Thanks for the info on Optane, it wasn't part of my initial look, just "would be cool if it works" type of thing, but considering I'm upgrading from 7.2k rpm HDDs any SSD will be a huge performance boost, I just like the M.2 option as there's no cabling to worry about, but I can deal with it if SATA is the way to go
Yeah I don't know anything about hackintoshes and we probably shouldn't discuss them here so as not to get Griff in trouble with Apple's attack lawyers. So Ryzen's B350 and X370 boards are very similar in features except B350 can't do SLI and Crossfire. The current state of SLI and Crossfire is that most game devs don't care about users with more than one GPU in a system.
Right now is actually a really bad time to buy SSDs or RAM. The chips inside them come off the exact same production lines and there are not enough lines to keep up with global demand for SSDs and RAM, plus a factory that makes them got flooded with Nitrogen gas the other day shutting it down for who knows how long. You will pay a premium for any SSD's and RAM.
The best performing SSDs are made by Samsung, the 850 EVO is the best one to get in SATA format and 960 EVO in M.2, don't buy a 850 PRO or 960 PRO as you are paying extra for the extended guaranteed life of the drive and getting slightly lower performance. Intel also make great SSDs but they cost more per GB normally, there are some models of Intel SSD that review very badly but they are fine for day to day use, just not a review torture test. Overall Samsung and Intel have an extremely low failure rate compared to the smaller SSD brands like Corsair, Patriot, Kingston, etc.
Also really good idea to not buy a graphics card now. There is a global shortage of them because Bitcoin miners are buying dozens of them at a time right now so unless you are buying a GTX 1080 or GTX 1080 Ti you can't get one for a good price. (1080 and 1080 Ti don't work well for mining)
Just to follow up on Optane.

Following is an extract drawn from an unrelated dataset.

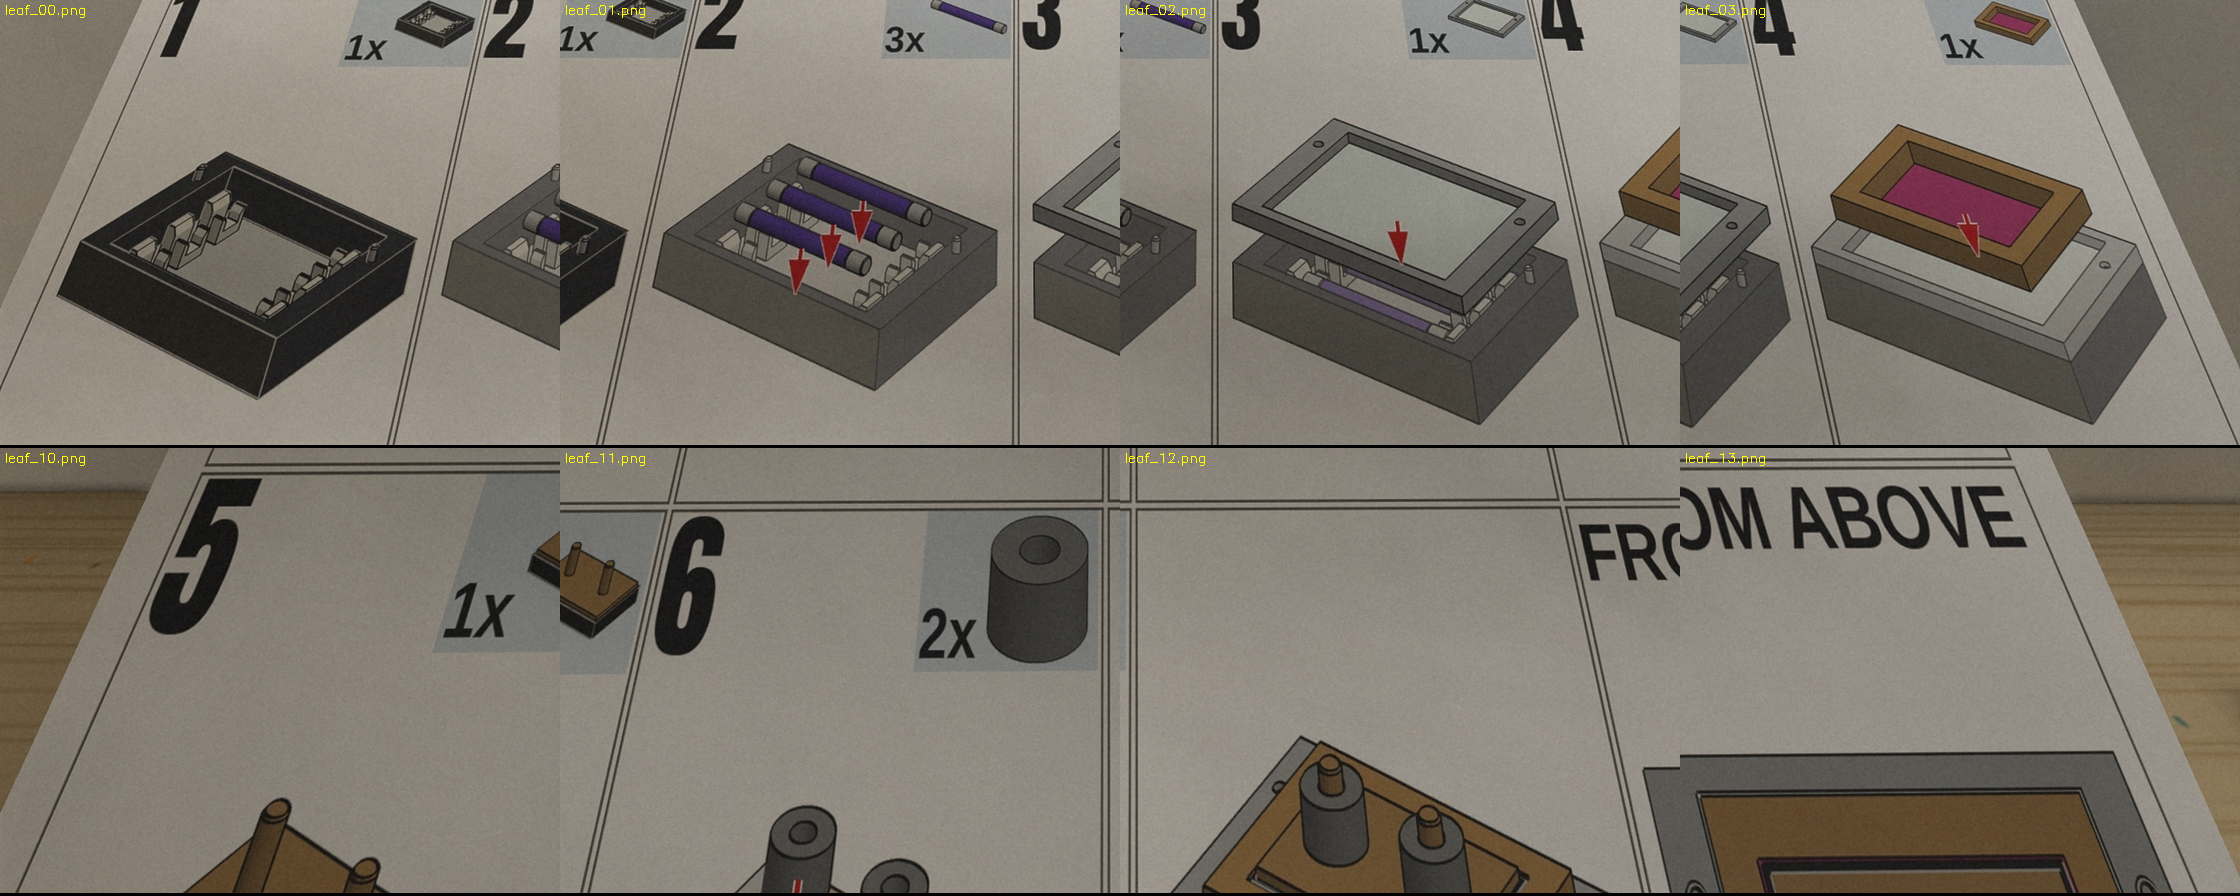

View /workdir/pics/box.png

The modules on the market right now are made to only accelerate the HDD that your OS is installed on. If you OS is installed on a SSD instead of a HDD you will find things go slower because the Optane that is out right now is slower than a good SSD.
Goto PC Part Picker, make a i7 build and then make a Ryzen build and post the permalink for each, they don't have to be complete. That's the best way to scope out your build and then I can really find any issues with the build.
EDIT: Here's my systems permalink https://au.pcpartpicker.com/list/BYLfBP
Thanks again for the advice.
Here's my Intel build
and here's the AMD build
If I go the AMD build I'd definitely have to forego using OS X, as the nV card isn't supported until drivers are installed, meaning I'd have to use a second GPU (as I currently do on my Mac Pro) to boot, install drivers, reboot each time I run a version updated. Don't really want to do that. The integrated GPU in the Intel build would be able to handle that, but as you can see, the price is quite different...
EDIT:hmmm, after checking this review for Lightroom performance, looks like saving for the 7700K might still be the way to go.